In any case, Kiss has long consisted only of Gene Simmons and Paul Stanley, supported by two employees on temporary contracts. The band’s recipe for success probably has a lot to do with the relationship between these two antipodes. Their approach to music, at least in the public staging, is exactly the opposite: money versus art, business cynicism versus romantic sincerity. They are united in the success story of their biographies. Two Jewish immigrant children named Chaim Witz and Stanley Eisen, sons of Holocaust survivors in New York, who use their stage names and music to break free from post-war poverty in Queens. In the 1970s, the two refused to perform in Germany. Now Stanley and Simmons are standing on the Königsplatz, the former main square of the movement’s capital, and for several minutes between two songs they get the audience to chant slogans and song lines separately according to blocks and genders.

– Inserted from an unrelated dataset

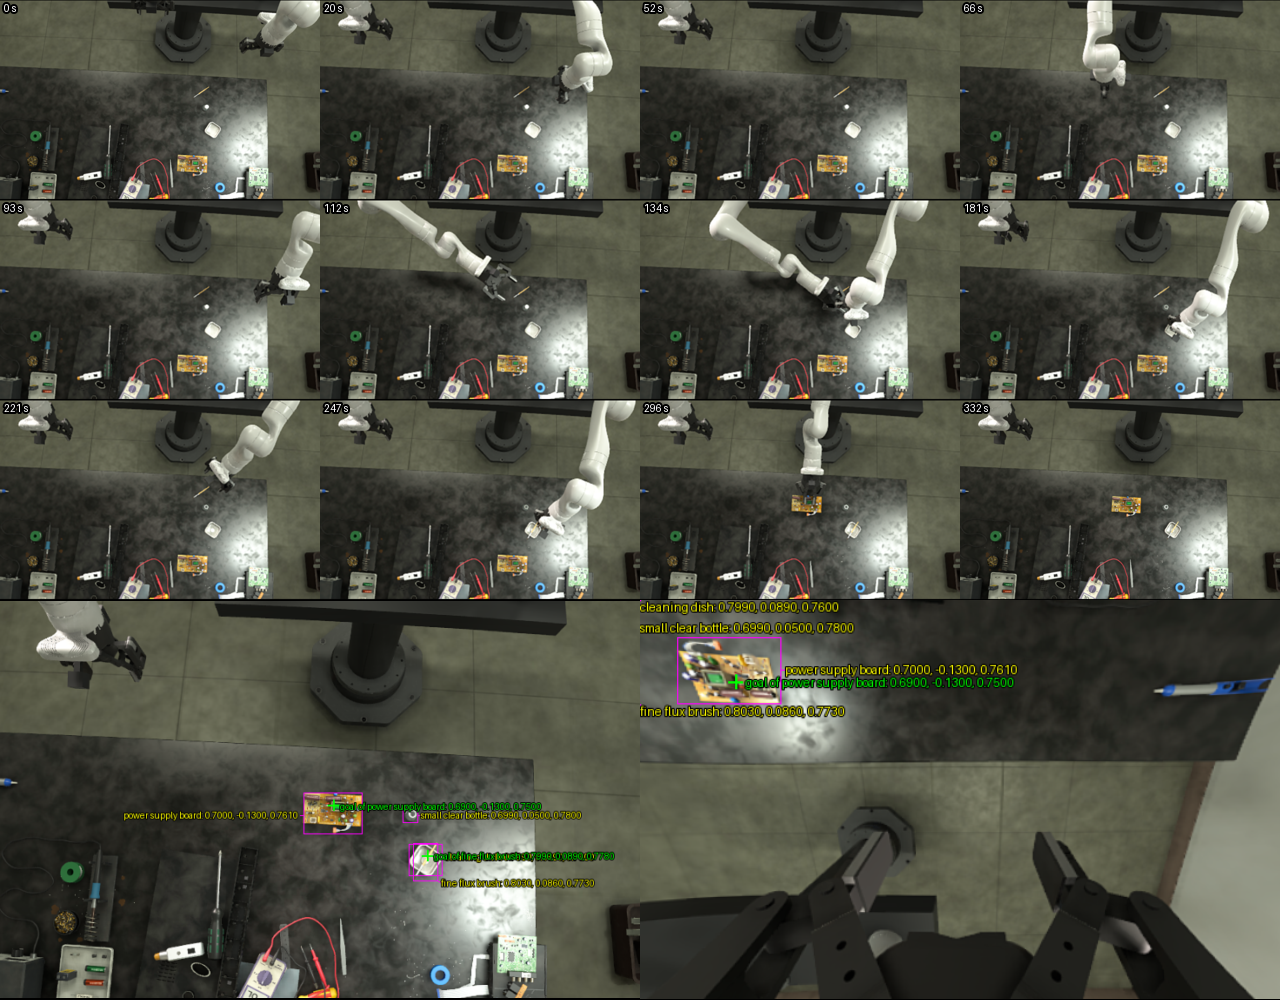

In these moments, Kiss are the larger-than-life stars, with the crowd at their feet like they did in the 70’s and 80’s. At the same time, however, no other band shows more clearly how the changes in media technology in the 21st century have shrunk the pop star myth. In their heyday, the rare snaps of a Kiss member without makeup were an event reported in the magazine Bravo was fully appreciated. Despite their celebrity status, Simmons and Stanley were able to go to restaurants and bars when they were not on tour because there were no cameras there. Today, the strict rule of anonymity that Kiss imposed on itself between 1974 and 1983 would be doomed to failure from the very first moment.

Every music consumer can now also be a paparazzi, journalist and publisher. The alignment of star and fan pursued by both sides is also evident on Paul Stanley’s Instagram channel, for example, in which the once so aloof, mysterious rock star presents his followers with the latest achievements as a hobby cook. The star child in an apron, with a pizza tray or pasta plate in hand, talking about choosing the right tomatoes: a sad sight for veteran admirers. The pop star has become approachable, but some fans now have media coverage similar to that of the bands. The current overcoming of well-established abuse rituals at concerts has undoubtedly only become possible through these communication-technological shifts.

It’s an easy feat looking at the fake Ace Frehley, at the original members exhausted and hoarse after thirty minutes, who use the younger two’s overly drawn out guitar and drum solos to disappear backstage for minutes, find Kiss’ farewell show tasteless and calculated. But then, at the grand finale with “Love Gun” and “Black Diamond”, when Paul Stanley lets himself be pulled across the Königsplatz on a high wire and sings the haunting intro of “Black Diamond” on a small stage in the middle suddenly there again: the deep happiness that this band can kindle. Then it doesn’t matter at all whether the performance from 2023 is an exact copy of 1996 and 1976. Presence knows no simulation. The hardened rocker over there, with the many tattoos and the original T-shirt from the “Destroyer” tour: When Paul Stanley drives back onto the stage directly over his head, tears suddenly come to his eyes.